Your first point is correct, but your second lacks clarity of insight.

If one were to read the history behind why the Reagan administration dismantled the mental health system, one would know that, in fact, what Reagan allowed to happen was a state sponsored ignorance of block grants that were initially allotted for the purpose of establishing local administration of mental health care. Reagan's mouthpieces said this was a wiser (letting states handle the money) way than Federal action to implement the plan Kennedy had initiated after witnessing his sister's incapacitation from her own 'treatment'.

The Reagan bunch then turned their heads and coughed while states deliberately ignored the intent of the money and spent it elsewhere, and did not, in fact, build mental institutions for short term treatment and release (with periodic checkups) that Kennedy's plan had described in exquisite detail.

To malign the intent and say that prisons are somehow better than the mental health treatment that was being administered is to suggest there was no alternative, which is implicit in your defense, though certainly not directly expressed. I seriously doubt you have spent any time in a correctional facility or mental hospital because you would then know that prisons are quite literally the worst place for a mentally ill person to be. Better they be homeless an under the care of the shelters and soup kitchens than locked in a concrete cell with hundreds, if not thousands, of undernourished, maltreated, and relatively unsupervised bangers.

There is the slimmest veneer of an attempt to rehabilitate addicts and/or treat mental illness within these facilities, but God knows there have been PLENTY of attempts for several decades to realign the institutions such that they are congruent with our understanding of what constitutes psychological healing.

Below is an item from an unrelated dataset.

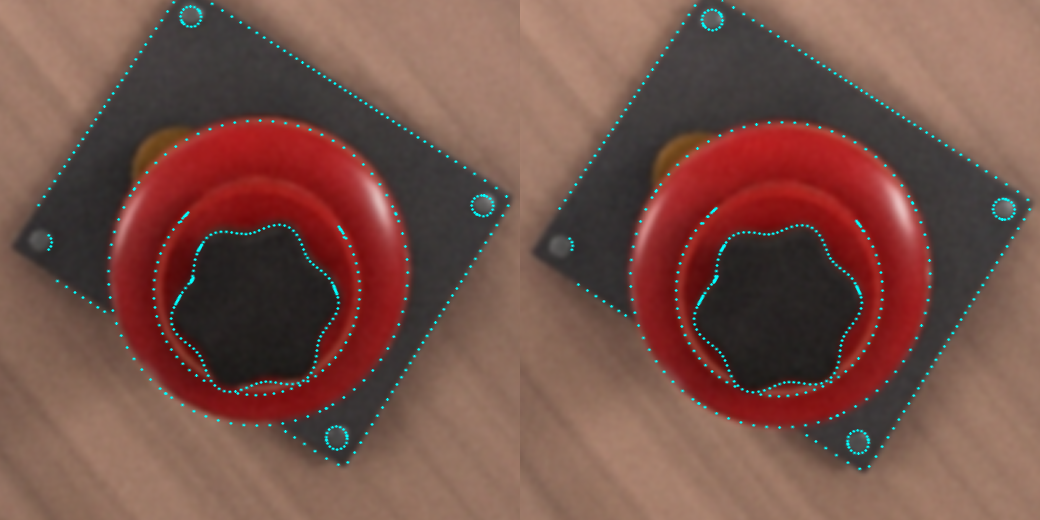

It truly WAS Reagan's administration that put the decision to opt-out of locally 'sourced' mental health treatment in ultra conservative governor's and their respective cabinet advisors' hands.

Let us not obfuscate what the worst ever was with what may have been were cooler heads to have prevailed.

And what you should do is have first hand experience dealing with a poor or non-white or politically active person locked up in a hospital an declared insane for backtalking to a police officer or government official.